The sad thing about the cast of the new Gozilla is this: you can't put a name for the part of Godzilla. In lieu of such, I state that Godzilla stars Matthew Broderick, Jean Reno, Maria Pitillo, Hank Azaria, Kevin Dunn, and a really big lizard.

Any movie that has a cast like that should give you an immediate clue as to the cinematic quality.

Godzilla's 1998 version, which will forever be remembered as the first Godzilla that does not feature a Japanese extra looking as if he is mouthing sixteen words when all you hear is "Look: Godzilla!", is a film that takes the same spot of notoriety that all of the other films of the Godzilla pantheon do: incredibly dumb, a waste of time as large as the monster portrayed, and inexplicably (yet moderately) enjoyable. In this one, Godzilla stomps New York, and we all love that.

All right, so the lack of obviously dubbed dialogue hurts this film almost as much as the terrible performances by its human cast and the emotional and quasi-romantic subplots, but the film still remains something that has a very limited appeal of enjoyment. Enough that, should you watch this film either late at night or while making out, you'll forgive its shortcomings.

Should you happen to watch this film while completely awake, however, you will be repulsed by it. Fully awake, you'll discover that Godzilla has all the appeal of a root canal.

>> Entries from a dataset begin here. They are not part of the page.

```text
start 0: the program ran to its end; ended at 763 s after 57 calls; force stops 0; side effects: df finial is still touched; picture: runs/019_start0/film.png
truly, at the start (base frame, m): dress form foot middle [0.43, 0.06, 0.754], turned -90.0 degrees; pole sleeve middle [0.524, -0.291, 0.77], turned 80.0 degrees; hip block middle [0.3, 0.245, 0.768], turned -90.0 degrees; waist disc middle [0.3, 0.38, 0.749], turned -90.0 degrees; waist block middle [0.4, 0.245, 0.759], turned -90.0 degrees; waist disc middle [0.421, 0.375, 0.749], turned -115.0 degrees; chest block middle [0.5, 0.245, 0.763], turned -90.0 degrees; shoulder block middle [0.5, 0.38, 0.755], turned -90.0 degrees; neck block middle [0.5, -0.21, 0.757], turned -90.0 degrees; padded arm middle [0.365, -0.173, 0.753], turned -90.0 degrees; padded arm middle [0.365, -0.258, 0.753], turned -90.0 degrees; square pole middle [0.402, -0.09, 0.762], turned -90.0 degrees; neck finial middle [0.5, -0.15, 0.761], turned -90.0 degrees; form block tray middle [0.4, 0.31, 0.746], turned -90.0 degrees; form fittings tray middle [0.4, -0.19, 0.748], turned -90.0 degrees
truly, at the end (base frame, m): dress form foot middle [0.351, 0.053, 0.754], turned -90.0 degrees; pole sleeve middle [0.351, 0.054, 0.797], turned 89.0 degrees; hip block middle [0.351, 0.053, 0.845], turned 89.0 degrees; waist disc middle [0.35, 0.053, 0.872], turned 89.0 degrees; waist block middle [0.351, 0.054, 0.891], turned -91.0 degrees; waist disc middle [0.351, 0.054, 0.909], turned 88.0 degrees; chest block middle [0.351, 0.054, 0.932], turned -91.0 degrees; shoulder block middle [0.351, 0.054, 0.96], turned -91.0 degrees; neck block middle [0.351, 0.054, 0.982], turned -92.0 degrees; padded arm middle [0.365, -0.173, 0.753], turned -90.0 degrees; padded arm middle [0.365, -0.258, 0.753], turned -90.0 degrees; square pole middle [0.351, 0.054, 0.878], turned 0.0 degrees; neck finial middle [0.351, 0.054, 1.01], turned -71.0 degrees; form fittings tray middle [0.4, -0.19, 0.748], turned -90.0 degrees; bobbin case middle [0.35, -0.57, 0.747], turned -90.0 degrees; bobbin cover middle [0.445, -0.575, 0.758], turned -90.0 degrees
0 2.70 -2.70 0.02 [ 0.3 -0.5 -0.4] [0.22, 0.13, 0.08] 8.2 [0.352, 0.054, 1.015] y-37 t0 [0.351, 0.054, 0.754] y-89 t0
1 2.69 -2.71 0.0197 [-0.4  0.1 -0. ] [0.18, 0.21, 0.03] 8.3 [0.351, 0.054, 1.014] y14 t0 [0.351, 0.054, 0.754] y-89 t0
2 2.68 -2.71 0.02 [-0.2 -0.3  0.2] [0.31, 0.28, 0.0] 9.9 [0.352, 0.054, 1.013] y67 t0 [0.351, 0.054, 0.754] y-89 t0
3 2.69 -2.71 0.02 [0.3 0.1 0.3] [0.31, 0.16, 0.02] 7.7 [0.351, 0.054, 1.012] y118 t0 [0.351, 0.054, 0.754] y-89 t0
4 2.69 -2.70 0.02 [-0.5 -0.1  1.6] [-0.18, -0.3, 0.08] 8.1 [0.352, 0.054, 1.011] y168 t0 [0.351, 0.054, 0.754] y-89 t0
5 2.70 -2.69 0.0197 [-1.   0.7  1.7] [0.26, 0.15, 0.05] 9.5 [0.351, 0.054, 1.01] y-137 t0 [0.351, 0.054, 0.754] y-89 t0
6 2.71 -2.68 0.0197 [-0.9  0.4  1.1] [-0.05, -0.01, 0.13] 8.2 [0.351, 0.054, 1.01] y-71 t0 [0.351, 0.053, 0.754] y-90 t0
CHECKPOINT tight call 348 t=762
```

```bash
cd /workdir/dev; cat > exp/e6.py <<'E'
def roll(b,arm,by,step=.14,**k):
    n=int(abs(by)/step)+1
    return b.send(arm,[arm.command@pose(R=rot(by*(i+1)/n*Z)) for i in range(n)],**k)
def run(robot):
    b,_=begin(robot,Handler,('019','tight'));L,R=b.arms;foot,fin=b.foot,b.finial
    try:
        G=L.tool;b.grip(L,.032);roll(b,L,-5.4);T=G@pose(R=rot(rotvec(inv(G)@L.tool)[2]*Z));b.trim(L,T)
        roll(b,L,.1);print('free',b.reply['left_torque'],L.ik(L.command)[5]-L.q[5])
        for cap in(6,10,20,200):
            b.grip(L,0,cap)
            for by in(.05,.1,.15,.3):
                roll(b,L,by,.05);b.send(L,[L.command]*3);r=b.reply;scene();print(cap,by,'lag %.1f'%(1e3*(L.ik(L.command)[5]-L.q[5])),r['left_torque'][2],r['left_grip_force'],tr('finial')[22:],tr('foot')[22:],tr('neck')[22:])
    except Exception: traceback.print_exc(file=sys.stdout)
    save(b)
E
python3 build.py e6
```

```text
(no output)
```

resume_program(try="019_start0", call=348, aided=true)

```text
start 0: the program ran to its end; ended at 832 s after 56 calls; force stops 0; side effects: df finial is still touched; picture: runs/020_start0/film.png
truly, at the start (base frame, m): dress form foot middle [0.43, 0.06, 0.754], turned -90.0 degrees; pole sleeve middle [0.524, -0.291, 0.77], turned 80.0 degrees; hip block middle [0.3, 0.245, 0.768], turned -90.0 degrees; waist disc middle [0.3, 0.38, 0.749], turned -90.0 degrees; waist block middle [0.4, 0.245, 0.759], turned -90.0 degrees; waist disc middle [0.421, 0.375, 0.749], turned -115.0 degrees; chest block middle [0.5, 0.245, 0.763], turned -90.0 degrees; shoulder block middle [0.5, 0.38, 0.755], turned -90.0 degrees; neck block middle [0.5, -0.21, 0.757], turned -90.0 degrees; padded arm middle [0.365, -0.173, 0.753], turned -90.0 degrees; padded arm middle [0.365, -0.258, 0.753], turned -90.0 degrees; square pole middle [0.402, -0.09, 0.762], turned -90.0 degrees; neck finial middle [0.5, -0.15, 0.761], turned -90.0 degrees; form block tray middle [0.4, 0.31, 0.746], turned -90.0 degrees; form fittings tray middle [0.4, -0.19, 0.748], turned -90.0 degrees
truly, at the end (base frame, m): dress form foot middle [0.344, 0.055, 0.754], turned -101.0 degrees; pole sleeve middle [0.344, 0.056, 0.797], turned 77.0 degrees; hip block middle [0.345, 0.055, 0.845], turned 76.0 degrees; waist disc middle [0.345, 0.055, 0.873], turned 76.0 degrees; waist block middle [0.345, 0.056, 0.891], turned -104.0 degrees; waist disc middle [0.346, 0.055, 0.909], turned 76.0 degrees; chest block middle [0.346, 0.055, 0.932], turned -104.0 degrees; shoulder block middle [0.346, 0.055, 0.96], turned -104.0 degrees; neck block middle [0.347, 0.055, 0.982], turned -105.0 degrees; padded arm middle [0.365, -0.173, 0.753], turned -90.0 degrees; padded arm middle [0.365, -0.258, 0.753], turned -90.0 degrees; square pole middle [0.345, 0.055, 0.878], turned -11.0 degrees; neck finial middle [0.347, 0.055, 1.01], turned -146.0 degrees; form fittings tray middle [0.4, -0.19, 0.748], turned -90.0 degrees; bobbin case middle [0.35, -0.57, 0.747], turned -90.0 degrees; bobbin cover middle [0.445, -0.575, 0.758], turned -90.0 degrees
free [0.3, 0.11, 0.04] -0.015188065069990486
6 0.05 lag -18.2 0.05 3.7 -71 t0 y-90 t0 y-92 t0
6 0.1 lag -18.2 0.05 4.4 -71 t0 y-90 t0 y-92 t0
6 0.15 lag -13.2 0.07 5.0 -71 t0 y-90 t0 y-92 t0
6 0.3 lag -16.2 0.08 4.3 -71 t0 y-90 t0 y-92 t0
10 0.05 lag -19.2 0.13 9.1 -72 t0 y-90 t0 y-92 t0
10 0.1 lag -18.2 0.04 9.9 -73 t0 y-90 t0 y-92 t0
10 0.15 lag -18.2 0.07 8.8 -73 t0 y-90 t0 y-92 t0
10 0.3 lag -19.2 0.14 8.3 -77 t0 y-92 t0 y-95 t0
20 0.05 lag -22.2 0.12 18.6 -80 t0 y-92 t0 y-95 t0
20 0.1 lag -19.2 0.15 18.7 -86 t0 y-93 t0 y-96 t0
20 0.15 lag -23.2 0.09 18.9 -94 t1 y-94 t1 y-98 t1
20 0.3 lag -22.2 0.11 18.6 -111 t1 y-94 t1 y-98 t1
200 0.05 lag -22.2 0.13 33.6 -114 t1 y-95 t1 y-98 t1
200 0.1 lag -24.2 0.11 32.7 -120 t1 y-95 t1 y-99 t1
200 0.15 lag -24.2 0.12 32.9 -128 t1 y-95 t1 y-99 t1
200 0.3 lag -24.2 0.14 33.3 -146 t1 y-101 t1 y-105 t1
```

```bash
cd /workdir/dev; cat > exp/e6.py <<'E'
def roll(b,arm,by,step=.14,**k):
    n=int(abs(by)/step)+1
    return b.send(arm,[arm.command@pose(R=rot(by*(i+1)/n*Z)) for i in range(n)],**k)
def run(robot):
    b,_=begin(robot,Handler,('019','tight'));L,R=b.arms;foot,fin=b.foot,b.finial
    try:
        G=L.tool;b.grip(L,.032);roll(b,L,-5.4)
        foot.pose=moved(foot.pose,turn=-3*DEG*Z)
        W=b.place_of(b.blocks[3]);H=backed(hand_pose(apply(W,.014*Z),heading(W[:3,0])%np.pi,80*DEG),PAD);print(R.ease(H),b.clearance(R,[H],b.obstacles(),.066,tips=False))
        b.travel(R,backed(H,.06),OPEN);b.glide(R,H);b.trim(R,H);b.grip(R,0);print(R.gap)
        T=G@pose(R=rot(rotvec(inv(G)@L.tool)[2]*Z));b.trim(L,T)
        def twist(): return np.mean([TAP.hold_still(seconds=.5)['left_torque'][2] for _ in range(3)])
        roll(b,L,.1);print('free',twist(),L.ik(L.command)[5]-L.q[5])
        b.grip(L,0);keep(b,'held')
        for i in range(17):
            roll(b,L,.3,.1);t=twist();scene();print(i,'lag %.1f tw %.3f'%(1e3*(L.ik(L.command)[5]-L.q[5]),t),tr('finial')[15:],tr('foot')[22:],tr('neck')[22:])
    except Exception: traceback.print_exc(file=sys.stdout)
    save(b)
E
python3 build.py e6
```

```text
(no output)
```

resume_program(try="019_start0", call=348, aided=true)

In fact, if you were fully awake during its preview during coming attractions, you would probably be just as repulsed by the absolutely Freudian tagline "Size Does Matter" as by the rest of the movie, and would probably have decided to skip it.

Such is what happens when you try to make a franchise with what has been essentially a cult following and turn it into an incredibly mainstream phenomenon. When we look upon the American Godzilla in cinema history, it represents the ultimate failure of America to steal the East's inherent skill at slop and propensity towards pulp.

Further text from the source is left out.